Boehly Todd L 4
4 · Vivid Seats Inc. · Filed Jun 5, 2026
Research Summary
AI-generated summary of this filing
Vivid Seats 10% Owner Todd Boehly Converts 6,579 RSUs to Shares
What Happened Todd L. Boehly, reported as a 10% owner of Vivid Seats, had 6,579 restricted stock units (RSUs) vest and convert into 6,579 shares of Class A common stock on June 3, 2026. The conversion was recorded as an exercise/conversion of a derivative (transaction code M). No cash was paid and no sale occurred — the transaction reflects vesting/conversion of awards rather than an open-market purchase or sale.
Key Details
- Transaction date: June 3, 2026; Form 4 filed June 5, 2026 (timely filing).

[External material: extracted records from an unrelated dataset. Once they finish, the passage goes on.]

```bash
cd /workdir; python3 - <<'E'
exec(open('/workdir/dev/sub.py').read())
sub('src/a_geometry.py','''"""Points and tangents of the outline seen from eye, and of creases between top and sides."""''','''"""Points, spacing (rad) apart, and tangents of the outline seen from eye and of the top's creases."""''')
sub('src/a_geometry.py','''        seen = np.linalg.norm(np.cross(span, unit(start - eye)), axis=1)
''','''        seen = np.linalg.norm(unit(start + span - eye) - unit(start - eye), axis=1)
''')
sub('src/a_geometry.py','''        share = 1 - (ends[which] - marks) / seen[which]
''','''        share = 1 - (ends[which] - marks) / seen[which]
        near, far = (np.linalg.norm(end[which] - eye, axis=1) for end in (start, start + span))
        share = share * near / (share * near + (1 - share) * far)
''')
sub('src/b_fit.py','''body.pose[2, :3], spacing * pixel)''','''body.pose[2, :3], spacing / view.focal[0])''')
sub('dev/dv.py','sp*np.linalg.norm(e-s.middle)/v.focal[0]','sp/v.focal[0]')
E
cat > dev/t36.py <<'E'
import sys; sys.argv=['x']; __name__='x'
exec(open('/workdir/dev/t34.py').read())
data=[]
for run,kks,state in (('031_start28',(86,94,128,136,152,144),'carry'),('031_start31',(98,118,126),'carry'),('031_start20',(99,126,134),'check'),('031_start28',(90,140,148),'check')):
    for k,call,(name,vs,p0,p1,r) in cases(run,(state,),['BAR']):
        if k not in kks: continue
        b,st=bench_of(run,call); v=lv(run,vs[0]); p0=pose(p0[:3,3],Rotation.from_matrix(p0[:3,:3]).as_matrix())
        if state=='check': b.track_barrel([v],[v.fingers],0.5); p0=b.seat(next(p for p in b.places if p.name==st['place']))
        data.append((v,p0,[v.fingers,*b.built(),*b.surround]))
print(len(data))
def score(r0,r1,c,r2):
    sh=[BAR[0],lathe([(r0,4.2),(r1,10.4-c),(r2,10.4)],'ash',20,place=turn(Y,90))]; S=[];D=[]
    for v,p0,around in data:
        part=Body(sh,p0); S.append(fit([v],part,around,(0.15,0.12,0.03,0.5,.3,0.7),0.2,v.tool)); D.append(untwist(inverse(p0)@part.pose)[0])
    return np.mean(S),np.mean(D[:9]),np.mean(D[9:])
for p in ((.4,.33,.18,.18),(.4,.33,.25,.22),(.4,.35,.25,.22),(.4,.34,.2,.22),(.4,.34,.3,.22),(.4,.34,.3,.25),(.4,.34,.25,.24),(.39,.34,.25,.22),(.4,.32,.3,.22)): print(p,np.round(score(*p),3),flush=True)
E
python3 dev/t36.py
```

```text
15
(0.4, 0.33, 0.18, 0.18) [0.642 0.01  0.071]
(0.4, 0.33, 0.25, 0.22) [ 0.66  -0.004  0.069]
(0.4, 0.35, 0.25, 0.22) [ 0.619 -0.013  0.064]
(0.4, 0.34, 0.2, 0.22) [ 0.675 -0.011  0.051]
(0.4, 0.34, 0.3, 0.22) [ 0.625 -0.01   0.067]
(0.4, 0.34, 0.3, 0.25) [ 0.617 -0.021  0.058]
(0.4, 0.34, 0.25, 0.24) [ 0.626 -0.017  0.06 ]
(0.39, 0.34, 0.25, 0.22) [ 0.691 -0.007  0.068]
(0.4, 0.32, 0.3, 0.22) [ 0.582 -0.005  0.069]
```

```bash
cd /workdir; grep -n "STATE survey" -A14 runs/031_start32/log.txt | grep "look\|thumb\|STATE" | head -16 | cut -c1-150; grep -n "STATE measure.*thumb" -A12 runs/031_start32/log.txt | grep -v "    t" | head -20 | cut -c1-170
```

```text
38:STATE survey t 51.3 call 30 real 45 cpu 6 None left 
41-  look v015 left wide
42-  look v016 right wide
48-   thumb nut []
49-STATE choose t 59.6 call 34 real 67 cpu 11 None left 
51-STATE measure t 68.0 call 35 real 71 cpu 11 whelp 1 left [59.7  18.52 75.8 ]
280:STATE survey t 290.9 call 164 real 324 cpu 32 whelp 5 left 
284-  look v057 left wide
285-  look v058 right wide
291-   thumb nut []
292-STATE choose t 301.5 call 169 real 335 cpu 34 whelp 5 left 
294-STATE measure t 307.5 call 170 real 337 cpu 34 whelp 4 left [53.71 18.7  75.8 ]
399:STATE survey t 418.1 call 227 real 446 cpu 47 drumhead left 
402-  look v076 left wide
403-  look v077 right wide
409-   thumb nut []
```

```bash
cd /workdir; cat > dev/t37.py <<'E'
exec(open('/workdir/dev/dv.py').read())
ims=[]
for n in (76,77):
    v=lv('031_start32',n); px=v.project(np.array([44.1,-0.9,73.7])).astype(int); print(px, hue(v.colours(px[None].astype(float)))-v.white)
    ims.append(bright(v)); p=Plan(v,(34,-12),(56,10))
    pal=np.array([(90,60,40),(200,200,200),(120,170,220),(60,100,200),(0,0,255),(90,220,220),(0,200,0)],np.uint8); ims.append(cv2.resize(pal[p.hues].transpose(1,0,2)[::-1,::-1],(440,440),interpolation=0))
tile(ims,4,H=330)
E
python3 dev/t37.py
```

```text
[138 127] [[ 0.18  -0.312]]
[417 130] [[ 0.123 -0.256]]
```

- Reported transactions: 6,579 RSUs converted into 6,579 shares. Disposition line shows $0.00 consideration — this reflects conversion/cancellation of the derivative, not a sale.
- Price/Value: $0.00 per share for the disposition entry; acquisition is listed as N/A because the shares were issued upon vesting.
- Shares owned after transaction: Not specified in the provided filing excerpt.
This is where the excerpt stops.